Code Comparison (1D Space-Optimized)
0/1 Knapsack
dp = [0] * (W + 1)
for i in range(n):
# Right to left!
for w in range(W, wt[i]-1, -1):
dp[w] = max(
dp[w],
dp[w - wt[i]] + val[i]
)Unbounded Knapsack
dp = [0] * (W + 1)
for i in range(n):
# Left to right!
for w in range(wt[i], W + 1):
dp[w] = max(
dp[w],
dp[w - wt[i]] + val[i]
)How to Decide
- Can each item be used only once? 0/1 Knapsack. Keywords: "subset", "partition", "choose from a set."
- Can items be reused? Unbounded Knapsack. Keywords: "unlimited supply", "coin change", "any number of times."
- Is it a partition/subset-sum problem? 0/1 Knapsack with target = totalSum / 2.
- Is it a "number of ways to make amount" problem with reuse? Unbounded Knapsack (coin change variant).
- Does the problem mention "rod cutting" or "ribbon cutting"? Unbounded Knapsack.
Example Problems
0/1 Knapsack
- 1.Partition Equal Subset Sum — Can you split the array into two subsets with equal sum? (target = total / 2)
- 2.Target Sum — Assign + or - to each number to reach a target. Reduces to subset sum.

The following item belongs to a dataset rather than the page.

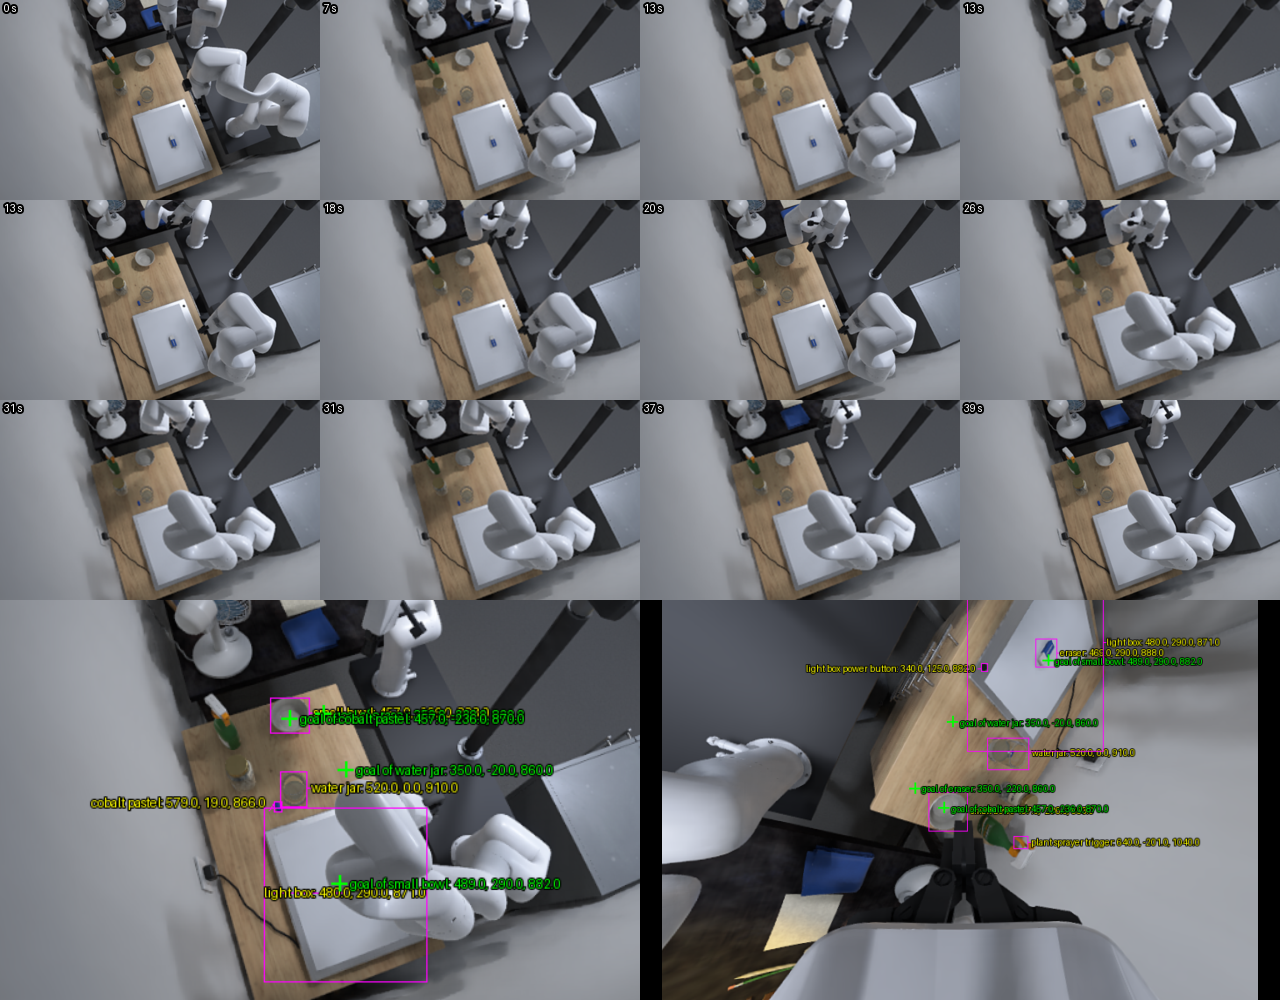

- 3.Last Stone Weight II — Minimize the last stone weight by optimally smashing pairs. Reduces to minimum subset difference.
Unbounded Knapsack
- 1.Coin Change — Find the minimum number of coins to make a target amount (unlimited coin supply).
- 2.Coin Change II — Count the number of combinations to make a target amount.
- 3.Rod Cutting — Cut a rod of length n into pieces to maximize total revenue, with prices for each length.